Friday, July 10, 2015


Several times during the day, the campers and their leaders gather at the amphitheater for events.

 While the attention of most of the people is focused on proceedings and announcements…

Our camp mascot, Poe the Raven, has other things in mind.

This evening he found an open Dutch oven filled with foil-covered baked potatoes.

 He knows that shiny stuff means chow.  He wasted no time separating the food from the foil.

 He’s a big, big bird and these spuds were just beak size.

 Over a period of ten or fifteen minutes he appropriated several potatoes…

 ...and stashed them for later.

 As the evening progressed all the groups had skits to perform.

 On the other side of camp, Poe found a table with several loaves of fresh bread, also wrapped in foil.

 These campers had been late getting their meal prepared and had left it to be eaten after they attended the evening campfire.

 Poe knew he’d hit the jackpot.

 He proceeded to rip and fling foil as fast as he could.

 Warm garlic bread is on the evening menu for the raven family.

 He flew off with as much as he could carry.

 And came back a few more times…

 For extra helpings.

 When the campers came back to finish their meal they found this.

 Ravens are much smarter than Goldilocks.  They don’t fall asleep in the bears’ bed.  They grab and go.

 The next morning while DH and I were cleaning the pool we saw the ravens were back with their youngsters.

All the campers had gathered for breakfast.

 While the girls were feasting on pancakes, eggs and watermelon,..

 …and the robins were eating worms…

Poe was teaching his family how to raid camp sites.

 The kids were paying close attention.

 Another generation of ravens was learning survival skills.
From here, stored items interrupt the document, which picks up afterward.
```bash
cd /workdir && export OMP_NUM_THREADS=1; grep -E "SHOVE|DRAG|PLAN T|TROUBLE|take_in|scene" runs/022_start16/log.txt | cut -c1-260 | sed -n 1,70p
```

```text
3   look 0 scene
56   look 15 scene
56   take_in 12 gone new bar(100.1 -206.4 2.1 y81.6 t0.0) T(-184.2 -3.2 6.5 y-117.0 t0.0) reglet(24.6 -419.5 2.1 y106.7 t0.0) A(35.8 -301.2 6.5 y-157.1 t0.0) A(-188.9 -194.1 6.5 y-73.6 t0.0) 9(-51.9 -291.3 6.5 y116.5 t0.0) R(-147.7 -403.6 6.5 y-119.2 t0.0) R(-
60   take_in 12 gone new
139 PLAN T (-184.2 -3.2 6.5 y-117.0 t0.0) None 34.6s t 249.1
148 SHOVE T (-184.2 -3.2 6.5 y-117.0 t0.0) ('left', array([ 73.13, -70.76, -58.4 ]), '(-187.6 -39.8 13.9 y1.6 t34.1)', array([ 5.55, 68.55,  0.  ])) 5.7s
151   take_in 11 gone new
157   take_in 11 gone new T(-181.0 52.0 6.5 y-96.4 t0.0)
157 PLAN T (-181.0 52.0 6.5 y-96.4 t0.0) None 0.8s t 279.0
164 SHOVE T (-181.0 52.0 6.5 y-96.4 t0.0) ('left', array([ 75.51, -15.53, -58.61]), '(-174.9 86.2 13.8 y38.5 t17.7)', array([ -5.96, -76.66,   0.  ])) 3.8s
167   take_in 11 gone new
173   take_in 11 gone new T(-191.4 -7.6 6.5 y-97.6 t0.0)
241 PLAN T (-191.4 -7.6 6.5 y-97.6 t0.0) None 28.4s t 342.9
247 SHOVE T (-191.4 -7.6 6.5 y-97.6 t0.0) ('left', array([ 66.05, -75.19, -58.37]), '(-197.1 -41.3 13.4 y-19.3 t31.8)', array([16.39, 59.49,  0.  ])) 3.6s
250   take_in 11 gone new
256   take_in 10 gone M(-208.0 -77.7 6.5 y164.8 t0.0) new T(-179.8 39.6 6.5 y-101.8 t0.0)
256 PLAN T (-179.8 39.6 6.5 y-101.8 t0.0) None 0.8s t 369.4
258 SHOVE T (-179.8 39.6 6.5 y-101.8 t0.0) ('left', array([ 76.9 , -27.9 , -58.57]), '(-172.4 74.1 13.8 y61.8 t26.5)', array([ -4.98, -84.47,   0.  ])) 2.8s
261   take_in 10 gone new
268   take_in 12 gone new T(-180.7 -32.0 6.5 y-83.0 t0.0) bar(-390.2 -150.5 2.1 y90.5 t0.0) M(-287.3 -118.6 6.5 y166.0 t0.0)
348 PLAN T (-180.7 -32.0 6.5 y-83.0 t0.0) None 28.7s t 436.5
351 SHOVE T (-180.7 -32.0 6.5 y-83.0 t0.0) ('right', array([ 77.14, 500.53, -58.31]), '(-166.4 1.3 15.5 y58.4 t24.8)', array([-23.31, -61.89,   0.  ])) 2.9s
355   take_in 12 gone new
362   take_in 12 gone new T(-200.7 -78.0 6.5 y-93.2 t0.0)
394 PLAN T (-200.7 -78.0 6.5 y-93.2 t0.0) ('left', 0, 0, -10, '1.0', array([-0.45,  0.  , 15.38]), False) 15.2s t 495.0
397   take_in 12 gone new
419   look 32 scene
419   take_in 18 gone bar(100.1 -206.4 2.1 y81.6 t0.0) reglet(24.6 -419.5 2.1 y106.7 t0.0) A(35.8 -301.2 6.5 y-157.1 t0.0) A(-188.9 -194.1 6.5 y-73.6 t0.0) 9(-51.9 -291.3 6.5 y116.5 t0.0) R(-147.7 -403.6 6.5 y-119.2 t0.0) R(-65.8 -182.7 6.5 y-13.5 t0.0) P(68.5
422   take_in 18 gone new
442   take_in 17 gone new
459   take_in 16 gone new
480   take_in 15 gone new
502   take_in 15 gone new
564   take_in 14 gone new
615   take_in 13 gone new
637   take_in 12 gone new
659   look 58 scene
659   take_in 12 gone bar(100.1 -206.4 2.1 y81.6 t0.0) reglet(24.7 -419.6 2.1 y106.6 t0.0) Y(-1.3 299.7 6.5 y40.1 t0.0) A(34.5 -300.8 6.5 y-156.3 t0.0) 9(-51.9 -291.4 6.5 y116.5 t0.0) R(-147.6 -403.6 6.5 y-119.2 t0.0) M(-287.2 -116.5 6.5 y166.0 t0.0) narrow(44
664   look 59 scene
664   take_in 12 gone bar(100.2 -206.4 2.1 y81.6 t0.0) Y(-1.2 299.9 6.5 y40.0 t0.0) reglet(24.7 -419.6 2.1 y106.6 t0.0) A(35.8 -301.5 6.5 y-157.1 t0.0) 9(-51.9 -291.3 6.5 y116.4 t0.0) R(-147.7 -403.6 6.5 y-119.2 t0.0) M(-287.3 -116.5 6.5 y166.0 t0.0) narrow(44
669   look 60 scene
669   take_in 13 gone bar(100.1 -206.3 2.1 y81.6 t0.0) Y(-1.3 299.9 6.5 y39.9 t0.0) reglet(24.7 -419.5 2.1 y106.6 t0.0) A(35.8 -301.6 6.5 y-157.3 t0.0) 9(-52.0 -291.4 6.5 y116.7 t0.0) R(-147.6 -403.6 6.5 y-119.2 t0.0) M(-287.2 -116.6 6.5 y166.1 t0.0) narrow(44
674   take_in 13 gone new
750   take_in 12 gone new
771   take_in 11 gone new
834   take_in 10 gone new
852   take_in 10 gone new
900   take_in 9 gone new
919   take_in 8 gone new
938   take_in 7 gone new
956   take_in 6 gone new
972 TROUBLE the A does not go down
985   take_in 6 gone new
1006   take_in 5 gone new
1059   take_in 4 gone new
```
 “Someday, Son, this will all be yours.”

Wednesday, July 8, 2015


Summer weather has brought a different crop of wildflowers to the forests and meadows around the camp.

 One that is often overlooked is Red Clover.  Bees seek it for making sweet honey.  Grazing animals enjoy feeding where Red Clover grows.  It is considered to be a rich source of chemicals that act like estrogens so herbalists recommend it for reducing hot flashes and for breast enhancement.  If you’ve ever seen a dairy cow that eats clover you may guess why.

 Red Clover is also a source of many valuable nutrients including calcium, chromium, magnesium, niacin, phosphorus, potassium, thiamine, and vitamin C.

 While investigating another new purple flower in our neighborhood, I saw a familiar face.  Hamish came out of the shadows to pose with the Daisy Fleabane.  Its name comes from the belief that the dried plants repel fleas.

 There are about 200 different species of this flower. They grow in most temperate climates.  Some are cultivated for ornamental and rock gardens but they do just fine in the wild.

 I like the way leaves and petals glow when they are backlit by the sun.  These flowers were all looking to catch the first rays of morning light and they will follow the sun on its trip across the sky.  Of course they are wild members of the Sunflower family.

 This white flower with feathery leaves and a bitter smell is one of the varieties of Yarrow.
In early times Yarrow was used to slow the flow of blood from wounds.

Other common names are nosebleed plant, old man's pepper, devil's nettle, sanguinary, and soldier's woundwort.

 This gigantic white flower grows abundantly along the creek that borders the camp.  Early in the spring its leaves look a bit like rhubarb.  Then the huge flowers grow up around five feet tall.  One of its names is Cow Parsnip but it is also called Heracleum from “Hercules” because of its huge size.  It’s related to the carrot believe it or not.

 I took extra care to pose Hamish with this one since the sap from Cow Parsnip contains a photosensitive chemical that can cause a skin rash and blisters especially when skin is exposed to sun.  It’s a good thing Hamish has long sleeves and prefers darkness.

 Even more dangerous is this smaller white plant which also grows in boggy places.  This is most likely the poisonous Water Hemlock.   

According to Wikipedia, Cicutoxin is the toxin that is produced by the Water Hemlock, making it the most poisonous plant in North America.[4] Cicutoxin is a yellowish liquid that is prevalent in the roots. It is an unsaturated alcohol that has a major impact on the central nervous system of animals.  Very small amounts of green materials of W. water hemlock, about .1% of a person’s body weight can even lead to death.[5] In addition to being extremely dangerous to humans, this plant has an enormous impact on animals.   

Hamish said gnomes are immune to such toxins but was glad to point it out so we could watch for it and work to remove it from areas near camp.